This week marks the beginning of a significant study period for me. Recently, at a regional meeting of woodturners I met Jim Sannerud, who is a woodturning teacher. With the assistance of the fellowship funds that has been made available to me, I am beginning an intense period of time focusing on learning woodturning technique with Jim as my teacher. I drive to Saint Paul, Minnesota three to four days a week for perhaps 3-4 weeks, spending 5-6 hours a day on the lathe, plus much more with discussion about the tools and machinery that should be part of a turner's shop. This will give me a solid background and much experience to draw upon when I begin to work at my studio on my own.

 

It is amazing to be taking lessons for the first time since the 1970's, to learn a skill that I hope to incorporate with new work in the years ahead.
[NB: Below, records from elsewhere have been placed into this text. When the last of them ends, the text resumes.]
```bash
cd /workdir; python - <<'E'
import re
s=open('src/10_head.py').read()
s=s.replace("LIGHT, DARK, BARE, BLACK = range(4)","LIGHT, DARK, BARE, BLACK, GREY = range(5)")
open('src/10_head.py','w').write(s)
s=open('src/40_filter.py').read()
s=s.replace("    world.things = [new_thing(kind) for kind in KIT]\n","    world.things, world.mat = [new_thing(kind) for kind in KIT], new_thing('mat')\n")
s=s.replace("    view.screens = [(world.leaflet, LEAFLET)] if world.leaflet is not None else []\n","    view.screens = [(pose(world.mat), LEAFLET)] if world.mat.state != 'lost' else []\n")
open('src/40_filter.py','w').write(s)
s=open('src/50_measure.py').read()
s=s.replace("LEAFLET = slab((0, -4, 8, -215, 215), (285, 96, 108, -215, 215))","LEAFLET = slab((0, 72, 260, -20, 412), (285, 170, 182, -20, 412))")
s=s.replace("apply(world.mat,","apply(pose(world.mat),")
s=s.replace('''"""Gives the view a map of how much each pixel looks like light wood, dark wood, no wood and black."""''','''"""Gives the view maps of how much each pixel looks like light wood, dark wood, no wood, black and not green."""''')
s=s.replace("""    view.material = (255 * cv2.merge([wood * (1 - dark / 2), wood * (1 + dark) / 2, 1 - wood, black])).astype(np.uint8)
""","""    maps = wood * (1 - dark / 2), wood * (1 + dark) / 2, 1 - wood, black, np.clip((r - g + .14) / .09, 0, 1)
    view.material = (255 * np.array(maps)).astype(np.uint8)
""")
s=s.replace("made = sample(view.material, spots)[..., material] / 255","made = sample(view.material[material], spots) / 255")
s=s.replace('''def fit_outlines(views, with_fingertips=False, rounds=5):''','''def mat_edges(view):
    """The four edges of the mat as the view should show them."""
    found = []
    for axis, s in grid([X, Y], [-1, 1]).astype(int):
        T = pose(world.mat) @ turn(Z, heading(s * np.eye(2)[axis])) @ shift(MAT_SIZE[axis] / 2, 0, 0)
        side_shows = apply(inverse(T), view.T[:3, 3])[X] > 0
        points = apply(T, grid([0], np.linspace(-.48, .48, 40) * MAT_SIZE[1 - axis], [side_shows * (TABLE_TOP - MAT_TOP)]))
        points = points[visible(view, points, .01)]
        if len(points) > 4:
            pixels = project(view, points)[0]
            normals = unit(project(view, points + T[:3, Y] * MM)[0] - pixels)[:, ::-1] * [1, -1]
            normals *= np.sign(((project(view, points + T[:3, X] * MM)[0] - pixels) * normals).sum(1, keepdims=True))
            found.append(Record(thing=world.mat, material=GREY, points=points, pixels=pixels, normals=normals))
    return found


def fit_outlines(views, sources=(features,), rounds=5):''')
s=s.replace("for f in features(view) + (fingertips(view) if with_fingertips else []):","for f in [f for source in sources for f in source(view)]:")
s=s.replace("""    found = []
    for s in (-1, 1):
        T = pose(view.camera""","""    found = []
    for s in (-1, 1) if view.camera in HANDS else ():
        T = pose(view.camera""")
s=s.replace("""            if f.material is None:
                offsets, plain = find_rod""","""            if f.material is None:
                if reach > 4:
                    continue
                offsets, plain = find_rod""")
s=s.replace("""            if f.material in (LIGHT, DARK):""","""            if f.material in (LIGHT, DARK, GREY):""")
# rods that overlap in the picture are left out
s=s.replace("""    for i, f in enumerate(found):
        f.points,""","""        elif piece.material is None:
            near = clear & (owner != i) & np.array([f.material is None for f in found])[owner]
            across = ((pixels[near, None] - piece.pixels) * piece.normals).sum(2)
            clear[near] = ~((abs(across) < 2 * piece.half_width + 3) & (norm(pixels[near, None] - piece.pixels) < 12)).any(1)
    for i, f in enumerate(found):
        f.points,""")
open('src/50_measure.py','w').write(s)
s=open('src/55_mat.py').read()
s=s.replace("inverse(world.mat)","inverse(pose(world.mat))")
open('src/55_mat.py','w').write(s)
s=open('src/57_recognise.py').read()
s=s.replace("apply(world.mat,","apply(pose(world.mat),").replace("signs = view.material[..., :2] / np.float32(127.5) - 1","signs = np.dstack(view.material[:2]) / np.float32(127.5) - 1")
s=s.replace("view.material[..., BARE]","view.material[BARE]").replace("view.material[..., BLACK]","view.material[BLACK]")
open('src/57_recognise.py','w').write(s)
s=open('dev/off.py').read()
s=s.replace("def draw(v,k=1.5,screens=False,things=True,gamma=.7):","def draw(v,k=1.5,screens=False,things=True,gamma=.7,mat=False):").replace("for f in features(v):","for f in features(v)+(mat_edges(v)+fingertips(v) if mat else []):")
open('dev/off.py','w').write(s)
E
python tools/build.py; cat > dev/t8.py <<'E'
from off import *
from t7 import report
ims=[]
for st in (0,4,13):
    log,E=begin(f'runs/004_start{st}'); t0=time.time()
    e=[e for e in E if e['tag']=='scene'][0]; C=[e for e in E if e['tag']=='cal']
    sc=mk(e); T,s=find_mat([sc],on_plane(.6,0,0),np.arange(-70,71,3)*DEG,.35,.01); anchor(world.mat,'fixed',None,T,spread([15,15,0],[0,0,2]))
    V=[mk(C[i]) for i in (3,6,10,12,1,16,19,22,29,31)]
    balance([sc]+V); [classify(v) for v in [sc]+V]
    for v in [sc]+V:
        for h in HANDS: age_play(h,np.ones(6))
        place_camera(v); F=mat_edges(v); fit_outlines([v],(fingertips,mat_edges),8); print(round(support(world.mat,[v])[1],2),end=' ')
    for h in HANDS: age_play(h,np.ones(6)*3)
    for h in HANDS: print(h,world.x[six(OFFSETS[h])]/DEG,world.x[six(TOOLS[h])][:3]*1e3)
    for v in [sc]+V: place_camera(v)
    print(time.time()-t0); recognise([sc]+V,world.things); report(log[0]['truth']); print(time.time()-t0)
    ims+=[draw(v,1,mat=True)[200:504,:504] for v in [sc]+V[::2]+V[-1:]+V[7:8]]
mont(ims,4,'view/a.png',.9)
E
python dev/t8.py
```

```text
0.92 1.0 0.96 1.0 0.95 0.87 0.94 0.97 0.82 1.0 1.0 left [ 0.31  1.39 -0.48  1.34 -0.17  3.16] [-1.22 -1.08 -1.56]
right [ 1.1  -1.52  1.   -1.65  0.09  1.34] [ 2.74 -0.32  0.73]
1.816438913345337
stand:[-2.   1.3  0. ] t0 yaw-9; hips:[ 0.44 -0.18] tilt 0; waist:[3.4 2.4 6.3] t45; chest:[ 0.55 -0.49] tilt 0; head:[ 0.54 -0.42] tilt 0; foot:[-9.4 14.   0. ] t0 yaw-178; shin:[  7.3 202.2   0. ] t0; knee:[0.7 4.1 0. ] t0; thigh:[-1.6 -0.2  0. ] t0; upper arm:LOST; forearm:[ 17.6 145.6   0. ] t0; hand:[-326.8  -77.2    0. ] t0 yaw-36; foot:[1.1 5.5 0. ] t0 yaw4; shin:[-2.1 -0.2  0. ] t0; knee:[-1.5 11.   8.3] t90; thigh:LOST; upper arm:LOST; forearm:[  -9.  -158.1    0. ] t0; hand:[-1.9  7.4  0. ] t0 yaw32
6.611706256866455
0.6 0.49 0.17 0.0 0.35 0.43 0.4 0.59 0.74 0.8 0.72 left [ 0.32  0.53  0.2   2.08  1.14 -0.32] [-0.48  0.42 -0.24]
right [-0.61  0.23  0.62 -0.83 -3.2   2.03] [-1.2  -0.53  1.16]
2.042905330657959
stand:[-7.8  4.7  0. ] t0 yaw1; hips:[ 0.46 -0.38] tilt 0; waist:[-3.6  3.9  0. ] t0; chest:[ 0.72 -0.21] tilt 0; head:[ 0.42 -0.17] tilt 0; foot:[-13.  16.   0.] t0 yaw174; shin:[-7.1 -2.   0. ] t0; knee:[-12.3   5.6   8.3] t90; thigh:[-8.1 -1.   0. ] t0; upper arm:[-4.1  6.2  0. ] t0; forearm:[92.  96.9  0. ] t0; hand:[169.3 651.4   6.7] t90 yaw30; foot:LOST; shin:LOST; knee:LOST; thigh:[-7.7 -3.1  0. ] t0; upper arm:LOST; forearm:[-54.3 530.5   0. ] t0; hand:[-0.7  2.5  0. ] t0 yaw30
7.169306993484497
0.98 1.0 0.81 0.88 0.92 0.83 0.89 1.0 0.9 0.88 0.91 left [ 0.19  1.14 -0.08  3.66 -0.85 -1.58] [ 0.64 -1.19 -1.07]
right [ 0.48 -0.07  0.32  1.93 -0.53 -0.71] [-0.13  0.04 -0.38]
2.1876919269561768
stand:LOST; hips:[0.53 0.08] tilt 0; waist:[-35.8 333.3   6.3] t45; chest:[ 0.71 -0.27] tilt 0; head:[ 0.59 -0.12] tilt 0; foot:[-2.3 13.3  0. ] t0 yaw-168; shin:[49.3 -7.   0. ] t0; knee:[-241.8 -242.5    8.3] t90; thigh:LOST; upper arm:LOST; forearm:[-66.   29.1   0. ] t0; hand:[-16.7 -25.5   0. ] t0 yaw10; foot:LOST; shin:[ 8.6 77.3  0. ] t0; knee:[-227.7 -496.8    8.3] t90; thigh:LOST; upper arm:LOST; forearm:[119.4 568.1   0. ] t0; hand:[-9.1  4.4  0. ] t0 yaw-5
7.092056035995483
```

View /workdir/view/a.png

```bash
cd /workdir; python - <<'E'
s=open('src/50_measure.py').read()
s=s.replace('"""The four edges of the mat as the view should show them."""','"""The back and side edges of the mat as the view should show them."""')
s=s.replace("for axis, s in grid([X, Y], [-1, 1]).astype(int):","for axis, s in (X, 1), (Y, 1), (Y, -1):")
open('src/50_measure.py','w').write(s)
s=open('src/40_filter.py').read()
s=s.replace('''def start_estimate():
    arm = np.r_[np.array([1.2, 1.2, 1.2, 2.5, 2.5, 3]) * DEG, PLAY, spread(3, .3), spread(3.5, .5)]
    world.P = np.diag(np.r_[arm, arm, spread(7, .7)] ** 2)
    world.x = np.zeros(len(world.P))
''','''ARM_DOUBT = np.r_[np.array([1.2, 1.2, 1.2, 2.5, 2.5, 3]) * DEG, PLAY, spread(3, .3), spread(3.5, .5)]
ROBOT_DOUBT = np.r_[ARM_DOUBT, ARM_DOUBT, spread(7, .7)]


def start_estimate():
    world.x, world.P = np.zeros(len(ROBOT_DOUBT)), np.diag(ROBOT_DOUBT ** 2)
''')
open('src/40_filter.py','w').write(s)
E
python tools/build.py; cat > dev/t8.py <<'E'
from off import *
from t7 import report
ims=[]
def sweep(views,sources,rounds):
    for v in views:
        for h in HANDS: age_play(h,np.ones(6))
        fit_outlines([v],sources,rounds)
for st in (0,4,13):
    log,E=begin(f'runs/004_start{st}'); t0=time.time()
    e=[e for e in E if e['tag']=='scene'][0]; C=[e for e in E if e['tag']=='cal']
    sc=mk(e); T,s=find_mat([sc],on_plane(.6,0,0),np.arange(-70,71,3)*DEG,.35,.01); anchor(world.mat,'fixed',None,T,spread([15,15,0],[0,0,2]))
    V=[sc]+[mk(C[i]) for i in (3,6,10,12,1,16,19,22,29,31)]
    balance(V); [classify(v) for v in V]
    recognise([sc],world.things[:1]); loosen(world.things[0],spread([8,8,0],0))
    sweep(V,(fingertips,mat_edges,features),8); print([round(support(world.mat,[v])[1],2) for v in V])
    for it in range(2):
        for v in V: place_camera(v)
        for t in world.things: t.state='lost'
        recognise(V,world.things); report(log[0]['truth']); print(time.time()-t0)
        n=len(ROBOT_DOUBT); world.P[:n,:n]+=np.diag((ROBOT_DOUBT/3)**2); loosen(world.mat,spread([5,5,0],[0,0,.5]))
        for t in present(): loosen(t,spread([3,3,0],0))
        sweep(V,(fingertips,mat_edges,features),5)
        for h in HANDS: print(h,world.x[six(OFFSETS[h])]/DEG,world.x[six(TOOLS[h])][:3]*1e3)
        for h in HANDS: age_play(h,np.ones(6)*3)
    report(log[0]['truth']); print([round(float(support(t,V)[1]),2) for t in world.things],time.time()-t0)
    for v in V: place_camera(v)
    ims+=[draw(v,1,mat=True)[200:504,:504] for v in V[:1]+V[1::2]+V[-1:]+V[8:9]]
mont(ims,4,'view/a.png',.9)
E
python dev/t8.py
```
Everything else that I have done since those early years has been self-taught, and at a very slow pace of discovery. The first two days of lessons has impressed upon me how complicated woodturning is. It looks so simple and fun! I believe that it will be more simple with time and concentration, but right now, it feels very weird to be a beginner at something!

 

How using a lathe will tie into my work as a carver remains to be seen. I look forward to merging abilities with ideas in the years ahead. Meanwhile, I will work diligently to get beyond the rank of newbie, and to strive to bring my skills to a point where I can turn what it is that I want to use in combination with my carving.

 

Right now, I am learning how to move the tools, and to guide them to cut the wood cleanly and in the smooth straight lines that seem effortless for the experienced turners. The smooth curve is not yet within my power on the egg shape that was today's lesson. There is hope though! Those of you who know how to use the lathe will appreciate where I am right now, I believe. Every so now and then the tools, hands, arms and body all work in harmony and a smooth curved surface appears! This is really complicated! I remind myself that for me making pots is effortless, and so should be turning with enough time and experience.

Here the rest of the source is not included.